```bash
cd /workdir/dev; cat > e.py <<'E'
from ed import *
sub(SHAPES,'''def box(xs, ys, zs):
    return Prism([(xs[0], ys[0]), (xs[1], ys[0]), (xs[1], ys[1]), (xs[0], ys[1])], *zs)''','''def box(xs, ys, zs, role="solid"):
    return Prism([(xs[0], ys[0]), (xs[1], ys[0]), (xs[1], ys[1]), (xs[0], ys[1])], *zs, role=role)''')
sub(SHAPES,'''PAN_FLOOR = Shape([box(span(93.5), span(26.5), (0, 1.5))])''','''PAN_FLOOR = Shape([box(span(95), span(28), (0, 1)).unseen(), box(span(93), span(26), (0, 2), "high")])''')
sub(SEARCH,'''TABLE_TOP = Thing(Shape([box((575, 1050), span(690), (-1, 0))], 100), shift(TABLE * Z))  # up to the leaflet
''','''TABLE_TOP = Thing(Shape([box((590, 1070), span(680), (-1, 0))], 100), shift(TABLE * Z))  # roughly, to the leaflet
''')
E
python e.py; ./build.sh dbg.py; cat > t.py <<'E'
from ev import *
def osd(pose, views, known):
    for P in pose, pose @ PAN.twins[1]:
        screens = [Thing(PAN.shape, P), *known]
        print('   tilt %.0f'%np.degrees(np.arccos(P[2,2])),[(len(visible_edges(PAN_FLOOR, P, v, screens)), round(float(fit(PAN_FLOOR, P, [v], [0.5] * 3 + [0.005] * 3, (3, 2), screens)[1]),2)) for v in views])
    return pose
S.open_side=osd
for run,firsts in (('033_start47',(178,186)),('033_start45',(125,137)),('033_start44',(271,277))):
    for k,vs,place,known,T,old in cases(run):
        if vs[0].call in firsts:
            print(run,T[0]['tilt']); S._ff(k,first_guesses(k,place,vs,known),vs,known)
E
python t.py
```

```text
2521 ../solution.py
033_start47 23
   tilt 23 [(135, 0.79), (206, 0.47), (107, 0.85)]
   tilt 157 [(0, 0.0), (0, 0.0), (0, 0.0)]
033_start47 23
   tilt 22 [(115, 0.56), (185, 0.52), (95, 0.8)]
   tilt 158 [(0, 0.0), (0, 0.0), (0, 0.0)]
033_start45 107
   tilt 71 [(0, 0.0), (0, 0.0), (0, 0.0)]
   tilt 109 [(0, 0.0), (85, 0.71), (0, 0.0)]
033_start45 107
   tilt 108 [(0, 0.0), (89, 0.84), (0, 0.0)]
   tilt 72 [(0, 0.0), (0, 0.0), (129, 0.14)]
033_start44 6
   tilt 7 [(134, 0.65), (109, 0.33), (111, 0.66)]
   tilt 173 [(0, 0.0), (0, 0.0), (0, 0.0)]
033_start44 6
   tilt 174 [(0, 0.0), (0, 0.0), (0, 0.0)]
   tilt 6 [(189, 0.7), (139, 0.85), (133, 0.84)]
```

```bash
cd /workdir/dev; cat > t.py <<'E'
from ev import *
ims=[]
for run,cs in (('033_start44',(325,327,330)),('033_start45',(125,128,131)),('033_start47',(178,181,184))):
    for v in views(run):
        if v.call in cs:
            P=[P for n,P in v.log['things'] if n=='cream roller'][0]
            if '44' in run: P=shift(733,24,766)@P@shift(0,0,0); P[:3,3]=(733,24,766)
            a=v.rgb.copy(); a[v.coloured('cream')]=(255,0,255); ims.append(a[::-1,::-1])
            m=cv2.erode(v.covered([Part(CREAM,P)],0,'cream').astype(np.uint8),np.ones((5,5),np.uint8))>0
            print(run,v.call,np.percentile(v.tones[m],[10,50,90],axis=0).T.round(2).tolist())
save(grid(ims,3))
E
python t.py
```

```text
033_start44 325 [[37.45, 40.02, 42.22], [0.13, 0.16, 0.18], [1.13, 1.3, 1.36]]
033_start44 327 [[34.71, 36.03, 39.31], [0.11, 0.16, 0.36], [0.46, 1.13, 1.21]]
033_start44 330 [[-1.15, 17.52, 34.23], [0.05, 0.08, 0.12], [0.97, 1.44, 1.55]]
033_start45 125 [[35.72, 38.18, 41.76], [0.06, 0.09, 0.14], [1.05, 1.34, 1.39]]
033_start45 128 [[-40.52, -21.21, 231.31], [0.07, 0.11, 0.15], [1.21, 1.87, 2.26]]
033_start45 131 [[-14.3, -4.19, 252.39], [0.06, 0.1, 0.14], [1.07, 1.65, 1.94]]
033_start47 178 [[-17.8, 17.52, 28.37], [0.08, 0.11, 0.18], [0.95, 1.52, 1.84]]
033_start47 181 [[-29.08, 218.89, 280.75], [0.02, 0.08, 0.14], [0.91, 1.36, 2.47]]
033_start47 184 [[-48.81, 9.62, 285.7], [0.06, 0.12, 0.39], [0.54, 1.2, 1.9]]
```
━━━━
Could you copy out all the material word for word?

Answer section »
```bash
cd /workdir/dev; cat > e.py <<'E'
from ed import *
sub(SHAPES,'''def box(xs, ys, zs):
    return Prism([(xs[0], ys[0]), (xs[1], ys[0]), (xs[1], ys[1]), (xs[0], ys[1])], *zs)''','''def box(xs, ys, zs, role="solid"):
    return Prism([(xs[0], ys[0]), (xs[1], ys[0]), (xs[1], ys[1]), (xs[0], ys[1])], *zs, role=role)''')
sub(SHAPES,'''PAN_FLOOR = Shape([box(span(93.5), span(26.5), (0, 1.5))])''','''PAN_FLOOR = Shape([box(span(95), span(28), (0, 1)).unseen(), box(span(93), span(26), (0, 2), "high")])''')
sub(SEARCH,'''TABLE_TOP = Thing(Shape([box((575, 1050), span(690), (-1, 0))], 100), shift(TABLE * Z))  # up to the leaflet
''','''TABLE_TOP = Thing(Shape([box((590, 1070), span(680), (-1, 0))], 100), shift(TABLE * Z))  # roughly, to the leaflet
''')
E
python e.py; ./build.sh dbg.py; cat > t.py <<'E'
from ev import *
def osd(pose, views, known):
    for P in pose, pose @ PAN.twins[1]:
        screens = [Thing(PAN.shape, P), *known]
        print('   tilt %.0f'%np.degrees(np.arccos(P[2,2])),[(len(visible_edges(PAN_FLOOR, P, v, screens)), round(float(fit(PAN_FLOOR, P, [v], [0.5] * 3 + [0.005] * 3, (3, 2), screens)[1]),2)) for v in views])
    return pose
S.open_side=osd
for run,firsts in (('033_start47',(178,186)),('033_start45',(125,137)),('033_start44',(271,277))):
    for k,vs,place,known,T,old in cases(run):
        if vs[0].call in firsts:
            print(run,T[0]['tilt']); S._ff(k,first_guesses(k,place,vs,known),vs,known)
E
python t.py
```

```text
2521 ../solution.py
033_start47 23
   tilt 23 [(135, 0.79), (206, 0.47), (107, 0.85)]
   tilt 157 [(0, 0.0), (0, 0.0), (0, 0.0)]
033_start47 23
   tilt 22 [(115, 0.56), (185, 0.52), (95, 0.8)]
   tilt 158 [(0, 0.0), (0, 0.0), (0, 0.0)]
033_start45 107
   tilt 71 [(0, 0.0), (0, 0.0), (0, 0.0)]
   tilt 109 [(0, 0.0), (85, 0.71), (0, 0.0)]
033_start45 107
   tilt 108 [(0, 0.0), (89, 0.84), (0, 0.0)]
   tilt 72 [(0, 0.0), (0, 0.0), (129, 0.14)]
033_start44 6
   tilt 7 [(134, 0.65), (109, 0.33), (111, 0.66)]
   tilt 173 [(0, 0.0), (0, 0.0), (0, 0.0)]
033_start44 6
   tilt 174 [(0, 0.0), (0, 0.0), (0, 0.0)]
   tilt 6 [(189, 0.7), (139, 0.85), (133, 0.84)]
```

```bash
cd /workdir/dev; cat > t.py <<'E'
from ev import *
ims=[]
for run,cs in (('033_start44',(325,327,330)),('033_start45',(125,128,131)),('033_start47',(178,181,184))):
    for v in views(run):
        if v.call in cs:
            P=[P for n,P in v.log['things'] if n=='cream roller'][0]
            if '44' in run: P=shift(733,24,766)@P@shift(0,0,0); P[:3,3]=(733,24,766)
            a=v.rgb.copy(); a[v.coloured('cream')]=(255,0,255); ims.append(a[::-1,::-1])
            m=cv2.erode(v.covered([Part(CREAM,P)],0,'cream').astype(np.uint8),np.ones((5,5),np.uint8))>0
            print(run,v.call,np.percentile(v.tones[m],[10,50,90],axis=0).T.round(2).tolist())
save(grid(ims,3))
E
python t.py
```

```text
033_start44 325 [[37.45, 40.02, 42.22], [0.13, 0.16, 0.18], [1.13, 1.3, 1.36]]
033_start44 327 [[34.71, 36.03, 39.31], [0.11, 0.16, 0.36], [0.46, 1.13, 1.21]]
033_start44 330 [[-1.15, 17.52, 34.23], [0.05, 0.08, 0.12], [0.97, 1.44, 1.55]]
033_start45 125 [[35.72, 38.18, 41.76], [0.06, 0.09, 0.14], [1.05, 1.34, 1.39]]
033_start45 128 [[-40.52, -21.21, 231.31], [0.07, 0.11, 0.15], [1.21, 1.87, 2.26]]
033_start45 131 [[-14.3, -4.19, 252.39], [0.06, 0.1, 0.14], [1.07, 1.65, 1.94]]
033_start47 178 [[-17.8, 17.52, 28.37], [0.08, 0.11, 0.18], [0.95, 1.52, 1.84]]
033_start47 181 [[-29.08, 218.89, 280.75], [0.02, 0.08, 0.14], [0.91, 1.36, 2.47]]
033_start47 184 [[-48.81, 9.62, 285.7], [0.06, 0.12, 0.39], [0.54, 1.2, 1.9]]
```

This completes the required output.